Oh, Canadians!
A Tribute to Canadians Who Make A Difference

Wednesday, September 15, 2010

50-year cancer study launched in Alberta

Alberta researchers are taking part in a national long-term study aimed at answering the troubling question of how people develop cancer. Researchers with the Tomorrow Project will track the health of volunteers over the next 50 years to see what kind of factors lead to the disease. Researchers are looking for 50,000 Alberta volunteers by March 2012 who are between the ages of 35 and 69, and who have never been diagnosed with cancer. Researchers are seeking 300,000 people across the country.

The study is one of the largest and longest that has ever been undertaken in both Alberta and Canada, the province said.So far, 8,000 Albertans have signed up, said Dr. Elizabeth McGregor, a Calgary-based epidemiologist in population health research and one of the co-investigators in the study."No single researcher could build a study this large with this complexity of data and richness of data and follow it over so many years," McGregor said at Friday's launch at the Cross Cancer Institute in Edmonton.
This year, 6,200 Albertans will die from cancer and 15,900 new cases will be reported, the province says.

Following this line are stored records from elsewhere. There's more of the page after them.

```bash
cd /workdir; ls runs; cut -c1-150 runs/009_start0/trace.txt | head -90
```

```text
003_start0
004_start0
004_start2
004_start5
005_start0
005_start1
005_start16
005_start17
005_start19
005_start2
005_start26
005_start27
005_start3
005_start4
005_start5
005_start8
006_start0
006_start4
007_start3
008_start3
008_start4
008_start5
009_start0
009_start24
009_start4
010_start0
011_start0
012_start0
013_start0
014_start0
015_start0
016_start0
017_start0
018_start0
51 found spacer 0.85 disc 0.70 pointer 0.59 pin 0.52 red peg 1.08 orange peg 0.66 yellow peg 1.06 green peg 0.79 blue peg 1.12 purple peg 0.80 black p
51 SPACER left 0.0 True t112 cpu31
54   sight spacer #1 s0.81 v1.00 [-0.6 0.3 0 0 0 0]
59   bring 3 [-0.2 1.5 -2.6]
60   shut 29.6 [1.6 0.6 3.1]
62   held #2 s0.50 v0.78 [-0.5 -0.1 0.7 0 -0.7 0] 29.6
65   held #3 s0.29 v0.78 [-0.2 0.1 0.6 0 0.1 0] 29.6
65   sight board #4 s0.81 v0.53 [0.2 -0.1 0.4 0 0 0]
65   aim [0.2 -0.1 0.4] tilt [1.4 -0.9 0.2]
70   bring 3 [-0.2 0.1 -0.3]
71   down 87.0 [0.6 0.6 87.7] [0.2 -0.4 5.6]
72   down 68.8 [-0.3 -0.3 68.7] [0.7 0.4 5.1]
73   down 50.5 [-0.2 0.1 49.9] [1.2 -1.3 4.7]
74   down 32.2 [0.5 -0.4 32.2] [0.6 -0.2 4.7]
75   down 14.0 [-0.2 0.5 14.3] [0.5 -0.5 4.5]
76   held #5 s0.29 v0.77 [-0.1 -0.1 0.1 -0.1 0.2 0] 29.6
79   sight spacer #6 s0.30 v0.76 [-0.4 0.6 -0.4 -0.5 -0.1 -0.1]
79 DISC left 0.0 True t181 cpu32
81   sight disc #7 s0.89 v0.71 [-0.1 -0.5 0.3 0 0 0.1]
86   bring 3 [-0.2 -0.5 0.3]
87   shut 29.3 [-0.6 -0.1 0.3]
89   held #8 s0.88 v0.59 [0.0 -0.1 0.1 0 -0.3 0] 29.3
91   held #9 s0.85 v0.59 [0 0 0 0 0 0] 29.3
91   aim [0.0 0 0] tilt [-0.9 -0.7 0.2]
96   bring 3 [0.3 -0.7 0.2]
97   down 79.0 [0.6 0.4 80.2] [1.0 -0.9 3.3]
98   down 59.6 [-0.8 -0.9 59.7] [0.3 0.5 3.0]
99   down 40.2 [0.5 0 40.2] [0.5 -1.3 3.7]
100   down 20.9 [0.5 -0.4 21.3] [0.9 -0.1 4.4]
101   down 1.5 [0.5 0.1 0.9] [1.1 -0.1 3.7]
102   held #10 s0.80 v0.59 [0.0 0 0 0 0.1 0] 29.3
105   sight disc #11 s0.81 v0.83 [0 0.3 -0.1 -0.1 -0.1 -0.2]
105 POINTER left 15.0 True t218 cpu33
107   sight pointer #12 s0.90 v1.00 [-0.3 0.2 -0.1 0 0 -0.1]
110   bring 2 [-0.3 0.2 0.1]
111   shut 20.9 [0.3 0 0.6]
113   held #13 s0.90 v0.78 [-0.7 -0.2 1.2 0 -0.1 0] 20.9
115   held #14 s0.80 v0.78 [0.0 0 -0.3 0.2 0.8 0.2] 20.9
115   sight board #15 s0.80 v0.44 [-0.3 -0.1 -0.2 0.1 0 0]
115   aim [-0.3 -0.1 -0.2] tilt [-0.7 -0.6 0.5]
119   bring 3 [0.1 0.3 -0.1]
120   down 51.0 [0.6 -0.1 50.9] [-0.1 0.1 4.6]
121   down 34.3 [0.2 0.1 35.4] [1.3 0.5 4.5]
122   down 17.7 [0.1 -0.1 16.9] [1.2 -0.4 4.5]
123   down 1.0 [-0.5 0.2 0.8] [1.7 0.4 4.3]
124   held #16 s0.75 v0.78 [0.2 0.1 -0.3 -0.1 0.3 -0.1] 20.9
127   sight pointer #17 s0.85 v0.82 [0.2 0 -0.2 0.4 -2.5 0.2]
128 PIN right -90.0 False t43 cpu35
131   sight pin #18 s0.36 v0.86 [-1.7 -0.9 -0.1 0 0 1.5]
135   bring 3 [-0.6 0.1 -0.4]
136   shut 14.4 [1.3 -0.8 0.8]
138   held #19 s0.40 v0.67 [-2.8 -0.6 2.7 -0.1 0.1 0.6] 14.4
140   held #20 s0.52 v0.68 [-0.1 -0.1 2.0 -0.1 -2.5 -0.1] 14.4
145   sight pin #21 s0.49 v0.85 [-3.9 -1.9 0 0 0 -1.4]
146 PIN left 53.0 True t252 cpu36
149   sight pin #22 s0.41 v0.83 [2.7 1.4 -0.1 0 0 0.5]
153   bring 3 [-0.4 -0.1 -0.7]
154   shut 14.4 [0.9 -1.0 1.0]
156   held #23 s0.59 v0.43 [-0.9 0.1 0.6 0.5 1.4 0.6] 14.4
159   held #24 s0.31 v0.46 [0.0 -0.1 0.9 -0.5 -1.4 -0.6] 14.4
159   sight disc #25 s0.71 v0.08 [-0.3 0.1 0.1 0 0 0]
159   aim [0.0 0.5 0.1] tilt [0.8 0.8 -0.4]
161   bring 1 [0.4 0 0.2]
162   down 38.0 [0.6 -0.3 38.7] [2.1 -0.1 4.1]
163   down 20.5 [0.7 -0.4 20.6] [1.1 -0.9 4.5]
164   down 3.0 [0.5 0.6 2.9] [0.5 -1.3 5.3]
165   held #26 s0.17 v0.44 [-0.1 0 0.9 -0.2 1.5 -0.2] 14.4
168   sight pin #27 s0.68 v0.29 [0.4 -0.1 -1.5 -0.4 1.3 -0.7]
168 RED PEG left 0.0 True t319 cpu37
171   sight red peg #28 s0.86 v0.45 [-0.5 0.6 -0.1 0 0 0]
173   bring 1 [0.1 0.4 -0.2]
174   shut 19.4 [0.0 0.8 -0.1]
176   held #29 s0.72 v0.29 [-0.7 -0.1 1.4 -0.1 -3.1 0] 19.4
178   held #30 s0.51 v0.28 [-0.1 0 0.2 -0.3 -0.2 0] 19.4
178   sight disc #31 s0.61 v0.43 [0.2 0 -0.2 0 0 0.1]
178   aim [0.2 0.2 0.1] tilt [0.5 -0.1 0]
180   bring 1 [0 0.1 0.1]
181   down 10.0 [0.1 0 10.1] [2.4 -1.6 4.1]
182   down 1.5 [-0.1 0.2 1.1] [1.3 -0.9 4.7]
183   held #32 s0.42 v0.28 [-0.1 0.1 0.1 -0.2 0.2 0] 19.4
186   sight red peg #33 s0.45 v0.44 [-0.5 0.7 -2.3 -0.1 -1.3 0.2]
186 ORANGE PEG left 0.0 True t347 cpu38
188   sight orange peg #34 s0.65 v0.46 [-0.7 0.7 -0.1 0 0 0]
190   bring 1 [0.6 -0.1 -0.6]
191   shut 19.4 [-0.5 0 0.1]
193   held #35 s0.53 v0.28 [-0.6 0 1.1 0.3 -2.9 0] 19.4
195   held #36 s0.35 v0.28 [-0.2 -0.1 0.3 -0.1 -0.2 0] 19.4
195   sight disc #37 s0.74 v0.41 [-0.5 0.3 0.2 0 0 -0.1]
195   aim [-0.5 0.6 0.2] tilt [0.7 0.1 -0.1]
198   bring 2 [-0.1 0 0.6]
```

Volunteers will fill out a survey about their lifestyle — things such as eating habits and occupation — and give researchers samples and measurements.

From there, researchers will track the health of those people for the next five decades through medical records and followup surveys. Results will be reported as they are found, McGregor said. In most cancer studies, researchers find people already with the disease and ask them to think back, sometimes decades, to how they lived before getting sick. Researchers hope this new approach will give them a more accurate picture of what causes cancer."What we are trying to do is understand what causes cancer," Stephen Duckett, president and CEO of Alberta Health Services said. "If we understand what causes cancer we have a better chance at preventing it."